Payroll services is business income & not taxable in absence of PE and no FTS clause in tax treaty
Karnataka High Court ruling wherein it was held that the payments made for payroll services to a Philippines entity were on account of business income and not taxable in India due to the absence of a permanent establishment (PE) in India.
Brief facts of the case
- Taxpayer is engaged in the business of information technology services. They had entered into a agreement with customer for rendering payroll related services;
- The services to be rendered by the Indian entity were outsourced to its Philippines counterpart. In addition, it had also outsourced certain human resource services to Philippines entity for the project;
- The Assessing Officer(‘AO’) held that the payments made to Philippines entity were in the nature of Fees for Technical Services (‘FTS’) and since the Indian entity had failed to withhold tax under Section 195 of the Income Tax Act, 1961 (‘ITA’), it was assessee-in-default in terms of Section 201(1);
- The CIT(A) confirmed AO’s order. The same was challenged before the Tribunal and it held that the payments made by the Indian entity were not chargeable to tax under the India-Philippines DTAA and thus no tax was required to be deducted.
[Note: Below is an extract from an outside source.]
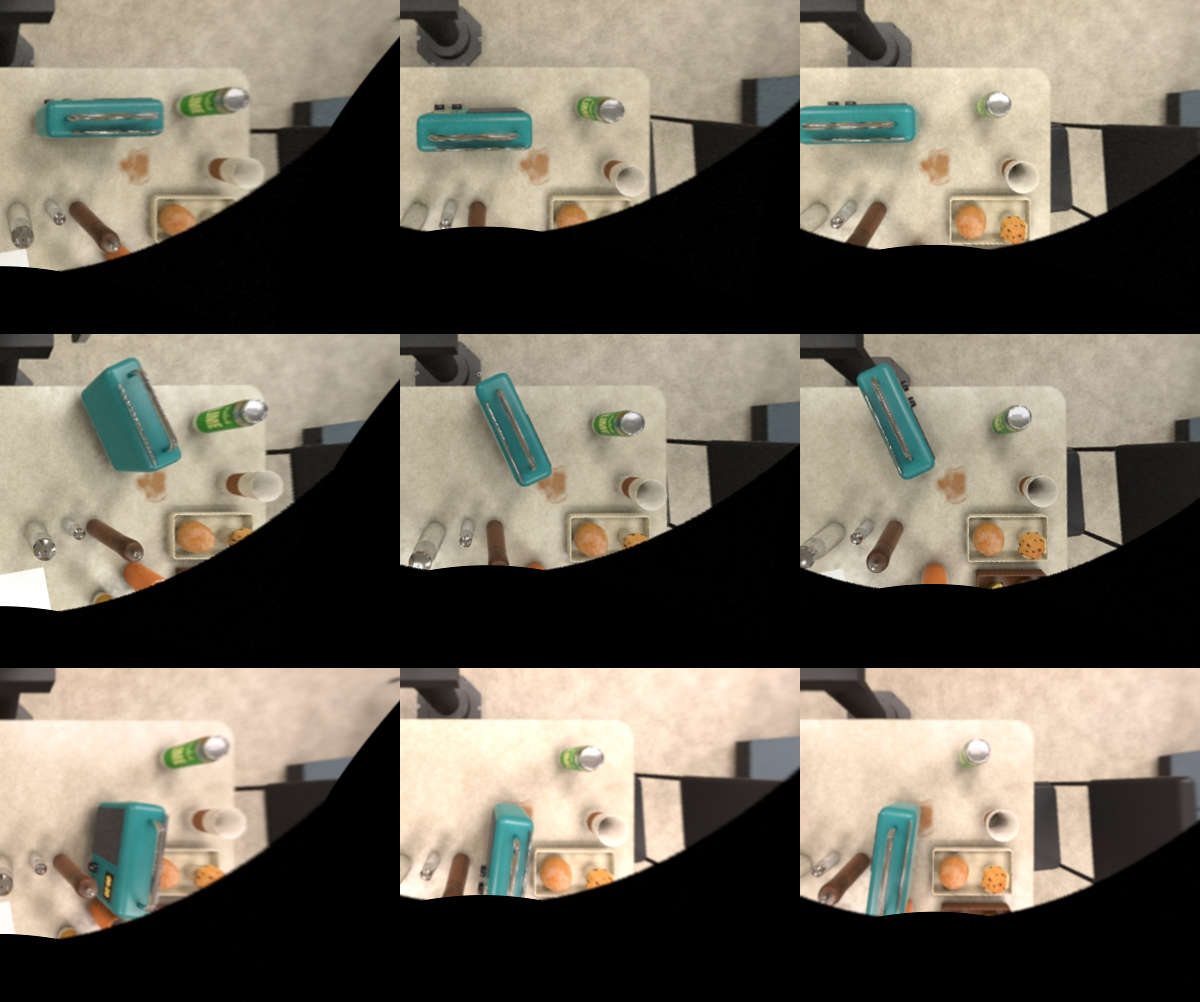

Hence, Revenue appealed before the Karnataka High Court (‘HC’).
Key excerpts from the ruling
- HC observes that as far as the Philippines entity is concerned, it works like a sub-contractor under the Indian entity and earns profit by rendering outsourced payroll services;
- Upholds tribunal’s order holding that the Philippines entity was not rendering any technical service and therefore, the income in the hands of the Philippines entity is a business income;
- Further observes that since the Philippines entity does not have a PE in India, HC opines that tribunal rightly held that as per Article 7(1) and Article 23 of the agreement, the business profit of the Philippines entity shall be taxable only in its State of residence;
- As regards to Tribunal’s finding that Double Taxation Avoidance Agreement (DTAA) does not define FTS, HC states that the question does not arise for consideration as Revenue itself has taken a specific contention that FTS was absent under the India-Philippines Treaty;
- Accordingly held that the payments received by the Philippines entity shall not be liable for TDS under Section 195 and thus the Indian entity cannot be deemed as ‘assessee-in-default’.